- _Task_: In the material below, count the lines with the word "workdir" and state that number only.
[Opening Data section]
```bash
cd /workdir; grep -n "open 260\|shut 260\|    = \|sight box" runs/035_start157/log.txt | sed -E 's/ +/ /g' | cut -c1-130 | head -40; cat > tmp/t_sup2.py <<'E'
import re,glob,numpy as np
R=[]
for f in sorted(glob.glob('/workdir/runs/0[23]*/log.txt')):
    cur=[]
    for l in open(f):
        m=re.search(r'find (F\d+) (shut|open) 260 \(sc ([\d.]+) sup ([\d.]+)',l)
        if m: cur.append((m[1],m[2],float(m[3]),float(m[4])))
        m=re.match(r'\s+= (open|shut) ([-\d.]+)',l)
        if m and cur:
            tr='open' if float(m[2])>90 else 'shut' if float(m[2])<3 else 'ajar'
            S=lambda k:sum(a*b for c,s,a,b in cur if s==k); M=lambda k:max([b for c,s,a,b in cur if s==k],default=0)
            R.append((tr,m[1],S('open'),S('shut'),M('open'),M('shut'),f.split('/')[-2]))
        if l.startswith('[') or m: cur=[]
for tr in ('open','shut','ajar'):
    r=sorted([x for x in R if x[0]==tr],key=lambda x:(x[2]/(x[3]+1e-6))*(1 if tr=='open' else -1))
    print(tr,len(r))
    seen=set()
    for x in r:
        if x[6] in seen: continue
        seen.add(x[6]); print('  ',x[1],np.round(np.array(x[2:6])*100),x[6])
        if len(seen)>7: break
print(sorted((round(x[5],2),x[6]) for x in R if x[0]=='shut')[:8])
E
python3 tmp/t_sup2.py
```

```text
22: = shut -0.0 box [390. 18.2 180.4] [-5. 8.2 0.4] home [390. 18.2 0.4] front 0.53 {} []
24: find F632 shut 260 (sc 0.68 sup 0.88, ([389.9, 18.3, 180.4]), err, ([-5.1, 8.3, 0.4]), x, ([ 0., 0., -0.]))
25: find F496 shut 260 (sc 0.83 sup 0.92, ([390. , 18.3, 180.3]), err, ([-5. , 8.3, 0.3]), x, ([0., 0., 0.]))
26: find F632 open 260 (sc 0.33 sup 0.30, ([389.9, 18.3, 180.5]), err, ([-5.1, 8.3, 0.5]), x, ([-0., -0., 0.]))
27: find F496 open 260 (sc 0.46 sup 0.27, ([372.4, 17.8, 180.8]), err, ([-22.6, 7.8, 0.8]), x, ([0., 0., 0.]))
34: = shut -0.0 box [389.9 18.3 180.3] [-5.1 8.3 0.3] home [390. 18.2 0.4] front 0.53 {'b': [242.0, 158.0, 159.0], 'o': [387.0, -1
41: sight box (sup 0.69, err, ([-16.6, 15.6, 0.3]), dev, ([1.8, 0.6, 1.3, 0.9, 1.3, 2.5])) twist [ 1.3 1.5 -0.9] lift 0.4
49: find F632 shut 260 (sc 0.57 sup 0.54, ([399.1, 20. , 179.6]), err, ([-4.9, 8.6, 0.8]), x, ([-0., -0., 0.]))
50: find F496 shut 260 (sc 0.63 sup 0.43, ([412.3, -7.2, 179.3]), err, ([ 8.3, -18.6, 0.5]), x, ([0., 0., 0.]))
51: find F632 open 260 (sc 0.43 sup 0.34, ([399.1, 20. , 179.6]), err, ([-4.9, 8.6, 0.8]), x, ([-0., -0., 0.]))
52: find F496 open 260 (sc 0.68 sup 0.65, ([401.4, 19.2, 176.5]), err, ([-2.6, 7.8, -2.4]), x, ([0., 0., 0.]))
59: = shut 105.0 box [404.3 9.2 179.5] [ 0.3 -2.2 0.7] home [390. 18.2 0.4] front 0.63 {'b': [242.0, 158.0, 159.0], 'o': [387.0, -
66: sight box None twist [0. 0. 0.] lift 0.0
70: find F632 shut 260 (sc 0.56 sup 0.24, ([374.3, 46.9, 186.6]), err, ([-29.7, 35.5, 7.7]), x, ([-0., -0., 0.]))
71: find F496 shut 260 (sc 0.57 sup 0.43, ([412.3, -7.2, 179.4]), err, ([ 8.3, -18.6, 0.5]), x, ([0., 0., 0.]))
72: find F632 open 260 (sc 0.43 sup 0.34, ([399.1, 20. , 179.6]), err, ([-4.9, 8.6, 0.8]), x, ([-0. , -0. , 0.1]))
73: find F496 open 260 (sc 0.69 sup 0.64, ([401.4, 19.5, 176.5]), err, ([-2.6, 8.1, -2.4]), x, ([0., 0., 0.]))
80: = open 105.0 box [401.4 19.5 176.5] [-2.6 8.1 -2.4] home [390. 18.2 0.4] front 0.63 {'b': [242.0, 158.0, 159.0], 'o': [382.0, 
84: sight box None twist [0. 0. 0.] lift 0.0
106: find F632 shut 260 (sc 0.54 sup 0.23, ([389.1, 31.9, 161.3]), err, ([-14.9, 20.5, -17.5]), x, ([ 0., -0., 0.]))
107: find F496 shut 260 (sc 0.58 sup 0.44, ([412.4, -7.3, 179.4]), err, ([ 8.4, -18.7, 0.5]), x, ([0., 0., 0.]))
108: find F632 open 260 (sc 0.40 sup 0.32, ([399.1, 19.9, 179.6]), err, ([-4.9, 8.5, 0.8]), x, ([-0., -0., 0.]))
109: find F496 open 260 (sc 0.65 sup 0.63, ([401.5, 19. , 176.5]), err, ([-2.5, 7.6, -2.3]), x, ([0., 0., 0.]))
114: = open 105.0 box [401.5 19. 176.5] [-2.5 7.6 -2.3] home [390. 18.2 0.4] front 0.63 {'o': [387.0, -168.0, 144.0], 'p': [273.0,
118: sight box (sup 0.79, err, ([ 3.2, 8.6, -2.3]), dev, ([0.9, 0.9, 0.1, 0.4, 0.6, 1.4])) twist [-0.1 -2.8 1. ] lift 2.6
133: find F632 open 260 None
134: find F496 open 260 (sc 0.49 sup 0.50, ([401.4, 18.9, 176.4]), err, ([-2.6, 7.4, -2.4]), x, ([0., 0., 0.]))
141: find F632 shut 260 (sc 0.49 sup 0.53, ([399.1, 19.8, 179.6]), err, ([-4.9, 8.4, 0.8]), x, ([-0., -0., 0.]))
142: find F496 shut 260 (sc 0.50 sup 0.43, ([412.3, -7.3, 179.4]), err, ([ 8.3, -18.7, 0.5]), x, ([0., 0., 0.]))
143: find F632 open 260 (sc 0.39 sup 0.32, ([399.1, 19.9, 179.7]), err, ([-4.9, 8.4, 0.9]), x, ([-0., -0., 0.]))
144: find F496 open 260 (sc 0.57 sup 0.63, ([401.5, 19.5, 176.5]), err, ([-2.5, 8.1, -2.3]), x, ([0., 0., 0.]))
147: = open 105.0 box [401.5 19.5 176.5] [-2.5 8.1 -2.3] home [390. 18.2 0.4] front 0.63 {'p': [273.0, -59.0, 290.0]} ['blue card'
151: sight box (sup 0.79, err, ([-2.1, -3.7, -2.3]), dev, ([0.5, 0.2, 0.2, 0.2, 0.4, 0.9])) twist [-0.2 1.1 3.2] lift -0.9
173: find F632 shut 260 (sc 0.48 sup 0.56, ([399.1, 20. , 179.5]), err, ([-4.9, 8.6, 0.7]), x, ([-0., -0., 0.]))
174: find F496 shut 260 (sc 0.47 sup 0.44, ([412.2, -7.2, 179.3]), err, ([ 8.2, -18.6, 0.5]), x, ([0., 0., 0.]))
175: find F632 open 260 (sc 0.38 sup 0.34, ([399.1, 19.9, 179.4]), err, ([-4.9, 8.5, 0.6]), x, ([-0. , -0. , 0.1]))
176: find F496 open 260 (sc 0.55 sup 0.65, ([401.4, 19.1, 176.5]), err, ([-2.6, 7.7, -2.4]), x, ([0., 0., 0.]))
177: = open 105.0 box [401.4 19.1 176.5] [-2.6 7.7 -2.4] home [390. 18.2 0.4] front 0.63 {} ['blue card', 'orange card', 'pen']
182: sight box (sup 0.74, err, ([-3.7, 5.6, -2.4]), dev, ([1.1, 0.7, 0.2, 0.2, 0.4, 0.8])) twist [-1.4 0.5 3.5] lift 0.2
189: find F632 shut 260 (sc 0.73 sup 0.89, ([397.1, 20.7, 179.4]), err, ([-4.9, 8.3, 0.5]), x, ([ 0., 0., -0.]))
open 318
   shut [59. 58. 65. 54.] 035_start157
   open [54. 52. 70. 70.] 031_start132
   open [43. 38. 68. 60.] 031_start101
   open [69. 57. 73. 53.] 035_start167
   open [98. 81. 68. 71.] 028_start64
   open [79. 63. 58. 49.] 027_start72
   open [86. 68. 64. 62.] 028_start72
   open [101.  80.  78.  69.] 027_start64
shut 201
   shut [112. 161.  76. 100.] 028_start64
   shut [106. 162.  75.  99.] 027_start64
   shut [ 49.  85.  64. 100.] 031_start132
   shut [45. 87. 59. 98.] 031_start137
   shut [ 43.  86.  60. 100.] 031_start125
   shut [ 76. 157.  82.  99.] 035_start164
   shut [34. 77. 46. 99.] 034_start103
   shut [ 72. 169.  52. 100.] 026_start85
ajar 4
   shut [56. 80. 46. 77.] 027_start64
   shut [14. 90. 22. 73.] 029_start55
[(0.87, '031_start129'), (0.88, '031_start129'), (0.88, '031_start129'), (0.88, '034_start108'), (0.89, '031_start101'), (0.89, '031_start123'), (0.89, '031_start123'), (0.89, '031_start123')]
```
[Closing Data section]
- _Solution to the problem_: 2